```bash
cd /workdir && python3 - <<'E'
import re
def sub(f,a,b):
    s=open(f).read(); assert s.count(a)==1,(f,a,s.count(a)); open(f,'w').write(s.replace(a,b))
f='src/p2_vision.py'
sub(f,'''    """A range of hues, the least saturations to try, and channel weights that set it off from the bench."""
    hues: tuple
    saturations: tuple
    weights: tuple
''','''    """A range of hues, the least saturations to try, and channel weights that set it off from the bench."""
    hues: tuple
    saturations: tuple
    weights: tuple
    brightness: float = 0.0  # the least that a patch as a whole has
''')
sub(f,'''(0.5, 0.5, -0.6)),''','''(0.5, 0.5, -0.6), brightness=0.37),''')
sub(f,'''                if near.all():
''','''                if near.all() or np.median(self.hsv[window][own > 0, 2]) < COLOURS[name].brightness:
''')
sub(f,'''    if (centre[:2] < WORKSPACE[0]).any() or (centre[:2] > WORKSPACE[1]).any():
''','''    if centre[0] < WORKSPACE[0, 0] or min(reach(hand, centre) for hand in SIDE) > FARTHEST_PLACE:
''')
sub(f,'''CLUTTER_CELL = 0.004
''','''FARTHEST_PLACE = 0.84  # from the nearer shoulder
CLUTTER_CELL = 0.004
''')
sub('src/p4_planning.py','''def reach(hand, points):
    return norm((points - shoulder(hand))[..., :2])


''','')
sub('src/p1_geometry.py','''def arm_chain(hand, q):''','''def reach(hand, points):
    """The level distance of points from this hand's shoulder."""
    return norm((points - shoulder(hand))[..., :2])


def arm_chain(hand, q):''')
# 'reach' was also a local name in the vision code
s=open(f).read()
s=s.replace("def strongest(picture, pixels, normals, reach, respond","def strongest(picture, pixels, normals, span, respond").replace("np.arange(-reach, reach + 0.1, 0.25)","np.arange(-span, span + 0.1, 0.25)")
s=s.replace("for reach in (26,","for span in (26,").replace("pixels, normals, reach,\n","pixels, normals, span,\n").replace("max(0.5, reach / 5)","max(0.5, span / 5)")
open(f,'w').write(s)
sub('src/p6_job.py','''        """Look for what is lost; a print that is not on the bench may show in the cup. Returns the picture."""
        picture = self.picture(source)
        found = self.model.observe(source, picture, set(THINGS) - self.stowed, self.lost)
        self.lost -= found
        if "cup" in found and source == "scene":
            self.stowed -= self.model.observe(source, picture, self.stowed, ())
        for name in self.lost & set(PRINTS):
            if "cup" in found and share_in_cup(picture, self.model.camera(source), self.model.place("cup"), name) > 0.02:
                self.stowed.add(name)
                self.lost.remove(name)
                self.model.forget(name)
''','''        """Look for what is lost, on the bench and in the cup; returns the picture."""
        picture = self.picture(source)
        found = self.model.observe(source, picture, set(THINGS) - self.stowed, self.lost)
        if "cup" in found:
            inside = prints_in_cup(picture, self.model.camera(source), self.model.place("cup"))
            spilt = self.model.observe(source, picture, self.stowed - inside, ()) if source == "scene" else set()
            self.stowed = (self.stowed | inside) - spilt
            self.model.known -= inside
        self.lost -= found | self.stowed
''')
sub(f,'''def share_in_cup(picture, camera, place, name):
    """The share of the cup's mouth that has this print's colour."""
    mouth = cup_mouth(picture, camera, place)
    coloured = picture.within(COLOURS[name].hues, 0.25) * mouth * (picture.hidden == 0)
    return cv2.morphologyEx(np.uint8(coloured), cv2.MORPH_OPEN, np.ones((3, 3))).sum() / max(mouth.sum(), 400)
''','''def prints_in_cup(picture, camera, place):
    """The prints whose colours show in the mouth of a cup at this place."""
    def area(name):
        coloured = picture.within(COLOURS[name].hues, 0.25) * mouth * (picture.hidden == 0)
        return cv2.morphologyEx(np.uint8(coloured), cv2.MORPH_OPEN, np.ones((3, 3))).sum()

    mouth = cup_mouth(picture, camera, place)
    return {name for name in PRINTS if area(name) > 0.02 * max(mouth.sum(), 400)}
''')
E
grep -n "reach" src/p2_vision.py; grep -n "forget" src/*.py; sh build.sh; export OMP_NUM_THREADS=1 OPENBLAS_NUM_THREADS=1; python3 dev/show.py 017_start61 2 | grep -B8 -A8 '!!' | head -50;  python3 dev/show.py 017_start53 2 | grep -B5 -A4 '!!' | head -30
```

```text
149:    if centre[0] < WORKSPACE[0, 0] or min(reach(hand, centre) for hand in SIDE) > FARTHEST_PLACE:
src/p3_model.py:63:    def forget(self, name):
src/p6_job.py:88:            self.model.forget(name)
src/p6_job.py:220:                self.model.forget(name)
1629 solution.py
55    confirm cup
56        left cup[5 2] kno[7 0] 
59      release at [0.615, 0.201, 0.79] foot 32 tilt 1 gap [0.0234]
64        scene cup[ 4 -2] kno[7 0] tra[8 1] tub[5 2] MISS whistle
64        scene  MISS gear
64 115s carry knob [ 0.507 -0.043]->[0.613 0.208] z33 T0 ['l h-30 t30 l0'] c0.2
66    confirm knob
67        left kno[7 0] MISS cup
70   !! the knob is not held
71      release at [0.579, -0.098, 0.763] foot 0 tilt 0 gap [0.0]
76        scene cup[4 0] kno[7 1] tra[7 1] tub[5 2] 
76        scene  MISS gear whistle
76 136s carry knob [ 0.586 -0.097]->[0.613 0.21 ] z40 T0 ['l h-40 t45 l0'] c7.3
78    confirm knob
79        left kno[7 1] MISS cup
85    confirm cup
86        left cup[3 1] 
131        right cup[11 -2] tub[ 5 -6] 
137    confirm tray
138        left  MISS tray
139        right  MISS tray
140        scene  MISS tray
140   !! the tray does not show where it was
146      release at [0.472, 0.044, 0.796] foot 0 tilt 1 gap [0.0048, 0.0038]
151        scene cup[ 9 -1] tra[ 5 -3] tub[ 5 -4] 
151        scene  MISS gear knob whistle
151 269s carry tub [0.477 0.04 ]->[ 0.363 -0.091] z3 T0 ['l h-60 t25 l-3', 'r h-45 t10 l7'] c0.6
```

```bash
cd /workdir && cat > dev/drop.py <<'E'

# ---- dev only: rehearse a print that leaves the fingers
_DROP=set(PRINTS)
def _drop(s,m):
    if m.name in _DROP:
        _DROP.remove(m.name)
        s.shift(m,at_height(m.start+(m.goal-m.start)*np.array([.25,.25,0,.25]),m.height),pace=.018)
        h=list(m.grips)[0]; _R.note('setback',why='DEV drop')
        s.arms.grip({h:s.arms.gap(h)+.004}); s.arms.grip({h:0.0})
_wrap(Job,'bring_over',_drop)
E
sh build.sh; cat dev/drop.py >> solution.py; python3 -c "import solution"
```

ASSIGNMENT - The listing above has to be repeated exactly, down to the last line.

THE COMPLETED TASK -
```bash
cd /workdir && python3 - <<'E'
import re
def sub(f,a,b):
    s=open(f).read(); assert s.count(a)==1,(f,a,s.count(a)); open(f,'w').write(s.replace(a,b))
f='src/p2_vision.py'
sub(f,'''    """A range of hues, the least saturations to try, and channel weights that set it off from the bench."""
    hues: tuple
    saturations: tuple
    weights: tuple
''','''    """A range of hues, the least saturations to try, and channel weights that set it off from the bench."""
    hues: tuple
    saturations: tuple
    weights: tuple
    brightness: float = 0.0  # the least that a patch as a whole has
''')
sub(f,'''(0.5, 0.5, -0.6)),''','''(0.5, 0.5, -0.6), brightness=0.37),''')
sub(f,'''                if near.all():
''','''                if near.all() or np.median(self.hsv[window][own > 0, 2]) < COLOURS[name].brightness:
''')
sub(f,'''    if (centre[:2] < WORKSPACE[0]).any() or (centre[:2] > WORKSPACE[1]).any():
''','''    if centre[0] < WORKSPACE[0, 0] or min(reach(hand, centre) for hand in SIDE) > FARTHEST_PLACE:
''')
sub(f,'''CLUTTER_CELL = 0.004
''','''FARTHEST_PLACE = 0.84  # from the nearer shoulder
CLUTTER_CELL = 0.004
''')
sub('src/p4_planning.py','''def reach(hand, points):
    return norm((points - shoulder(hand))[..., :2])


''','')
sub('src/p1_geometry.py','''def arm_chain(hand, q):''','''def reach(hand, points):
    """The level distance of points from this hand's shoulder."""
    return norm((points - shoulder(hand))[..., :2])


def arm_chain(hand, q):''')
# 'reach' was also a local name in the vision code
s=open(f).read()
s=s.replace("def strongest(picture, pixels, normals, reach, respond","def strongest(picture, pixels, normals, span, respond").replace("np.arange(-reach, reach + 0.1, 0.25)","np.arange(-span, span + 0.1, 0.25)")
s=s.replace("for reach in (26,","for span in (26,").replace("pixels, normals, reach,\n","pixels, normals, span,\n").replace("max(0.5, reach / 5)","max(0.5, span / 5)")
open(f,'w').write(s)
sub('src/p6_job.py','''        """Look for what is lost; a print that is not on the bench may show in the cup. Returns the picture."""
        picture = self.picture(source)
        found = self.model.observe(source, picture, set(THINGS) - self.stowed, self.lost)
        self.lost -= found
        if "cup" in found and source == "scene":
            self.stowed -= self.model.observe(source, picture, self.stowed, ())
        for name in self.lost & set(PRINTS):
            if "cup" in found and share_in_cup(picture, self.model.camera(source), self.model.place("cup"), name) > 0.02:
                self.stowed.add(name)
                self.lost.remove(name)
                self.model.forget(name)
''','''        """Look for what is lost, on the bench and in the cup; returns the picture."""
        picture = self.picture(source)
        found = self.model.observe(source, picture, set(THINGS) - self.stowed, self.lost)
        if "cup" in found:
            inside = prints_in_cup(picture, self.model.camera(source), self.model.place("cup"))
            spilt = self.model.observe(source, picture, self.stowed - inside, ()) if source == "scene" else set()
            self.stowed = (self.stowed | inside) - spilt
            self.model.known -= inside
        self.lost -= found | self.stowed
''')
sub(f,'''def share_in_cup(picture, camera, place, name):
    """The share of the cup's mouth that has this print's colour."""
    mouth = cup_mouth(picture, camera, place)
    coloured = picture.within(COLOURS[name].hues, 0.25) * mouth * (picture.hidden == 0)
    return cv2.morphologyEx(np.uint8(coloured), cv2.MORPH_OPEN, np.ones((3, 3))).sum() / max(mouth.sum(), 400)
''','''def prints_in_cup(picture, camera, place):
    """The prints whose colours show in the mouth of a cup at this place."""
    def area(name):
        coloured = picture.within(COLOURS[name].hues, 0.25) * mouth * (picture.hidden == 0)
        return cv2.morphologyEx(np.uint8(coloured), cv2.MORPH_OPEN, np.ones((3, 3))).sum()

    mouth = cup_mouth(picture, camera, place)
    return {name for name in PRINTS if area(name) > 0.02 * max(mouth.sum(), 400)}
''')
E
grep -n "reach" src/p2_vision.py; grep -n "forget" src/*.py; sh build.sh; export OMP_NUM_THREADS=1 OPENBLAS_NUM_THREADS=1; python3 dev/show.py 017_start61 2 | grep -B8 -A8 '!!' | head -50;  python3 dev/show.py 017_start53 2 | grep -B5 -A4 '!!' | head -30
```

```text
149:    if centre[0] < WORKSPACE[0, 0] or min(reach(hand, centre) for hand in SIDE) > FARTHEST_PLACE:
src/p3_model.py:63:    def forget(self, name):
src/p6_job.py:88:            self.model.forget(name)
src/p6_job.py:220:                self.model.forget(name)
1629 solution.py
55    confirm cup
56        left cup[5 2] kno[7 0] 
59      release at [0.615, 0.201, 0.79] foot 32 tilt 1 gap [0.0234]
64        scene cup[ 4 -2] kno[7 0] tra[8 1] tub[5 2] MISS whistle
64        scene  MISS gear
64 115s carry knob [ 0.507 -0.043]->[0.613 0.208] z33 T0 ['l h-30 t30 l0'] c0.2
66    confirm knob
67        left kno[7 0] MISS cup
70   !! the knob is not held
71      release at [0.579, -0.098, 0.763] foot 0 tilt 0 gap [0.0]
76        scene cup[4 0] kno[7 1] tra[7 1] tub[5 2] 
76        scene  MISS gear whistle
76 136s carry knob [ 0.586 -0.097]->[0.613 0.21 ] z40 T0 ['l h-40 t45 l0'] c7.3
78    confirm knob
79        left kno[7 1] MISS cup
85    confirm cup
86        left cup[3 1] 
131        right cup[11 -2] tub[ 5 -6] 
137    confirm tray
138        left  MISS tray
139        right  MISS tray
140        scene  MISS tray
140   !! the tray does not show where it was
146      release at [0.472, 0.044, 0.796] foot 0 tilt 1 gap [0.0048, 0.0038]
151        scene cup[ 9 -1] tra[ 5 -3] tub[ 5 -4] 
151        scene  MISS gear knob whistle
151 269s carry tub [0.477 0.04 ]->[ 0.363 -0.091] z3 T0 ['l h-60 t25 l-3', 'r h-45 t10 l7'] c0.6
```

```bash
cd /workdir && cat > dev/drop.py <<'E'

# ---- dev only: rehearse a print that leaves the fingers
_DROP=set(PRINTS)
def _drop(s,m):
    if m.name in _DROP:
        _DROP.remove(m.name)
        s.shift(m,at_height(m.start+(m.goal-m.start)*np.array([.25,.25,0,.25]),m.height),pace=.018)
        h=list(m.grips)[0]; _R.note('setback',why='DEV drop')
        s.arms.grip({h:s.arms.gap(h)+.004}); s.arms.grip({h:0.0})
_wrap(Job,'bring_over',_drop)
E
sh build.sh; cat dev/drop.py >> solution.py; python3 -c "import solution"
```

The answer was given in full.